BITCOIN’s Getting SOLD For These LowCap ALTCOINs!!

BITCOIN this, bitcoin that buy BTC. Sound similar, does it sound like what everyone is talking about!? Well, get ready for something different warheads, cuz its time for Chico Crypto! BTCs all over the airwaves because it’s doing really well, shattering expectations over the past 2 months, rising basically nonstop from 10k to over 18k once again as of yesterday. An 80 percent increase, in just 60 days.

BTC is on literal fire. But there is data that says, hey maybe there’s bigger opportunities that lie somewhere else. So there is a nice little open-source tool, called btc-on-ethereum.com. It tracks bitcoin that is being moved over from the bitcoin chain to the ethereal chain.

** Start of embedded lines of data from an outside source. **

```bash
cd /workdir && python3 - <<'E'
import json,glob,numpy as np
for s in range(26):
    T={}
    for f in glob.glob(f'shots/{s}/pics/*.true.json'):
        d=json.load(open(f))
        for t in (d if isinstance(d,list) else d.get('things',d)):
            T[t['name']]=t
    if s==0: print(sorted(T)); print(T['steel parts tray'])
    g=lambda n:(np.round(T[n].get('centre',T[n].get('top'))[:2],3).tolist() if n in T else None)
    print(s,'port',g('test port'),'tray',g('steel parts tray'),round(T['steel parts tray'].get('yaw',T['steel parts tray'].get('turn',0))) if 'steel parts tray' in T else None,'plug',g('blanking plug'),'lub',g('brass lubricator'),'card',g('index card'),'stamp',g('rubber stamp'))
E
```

And nearly 152,000 BTC have been moved to ethereal, and it been a blast-off since August of this year. Out of the total BTC supply, that will be ever made, 21 million, that is nearly .73 percent of the total supply, with most of that coming over the past 3 months.

But if you account for the lost coins, it’s actually estimated to be over 1 percent of the total supply. Ethereums DeFi is swallowing up BTC, faster than anyone could have anticipated. Now here is a very interesting figure, which makes me oh so bullish on ETH.

So, what if a 1 percent move of the total supply of BTC, moves to the Ethereum chain, per year from 2020 and beyond? By 2025, 5 percent of the total BTC will be locked and by 2030 10 percent of all BTC will be locked. And 1 percent might be a low estimate. BITCOIN UTXO, bitcoin unspent transaction output, its what wallets have left after doing a bitcoin transaction, and it’s the part of the transaction which keep the ledger balanced.

It says this wallet has this much left, unspent with each and every BTC transaction. Thus you can use UTXO, to see BTC that’s just sitting there, not moving. AKA, it’s being held, not used. So here is the BTC UTXO age distribution chart, it shows the percentage of BTC, and how long it’s been held in the last wallet.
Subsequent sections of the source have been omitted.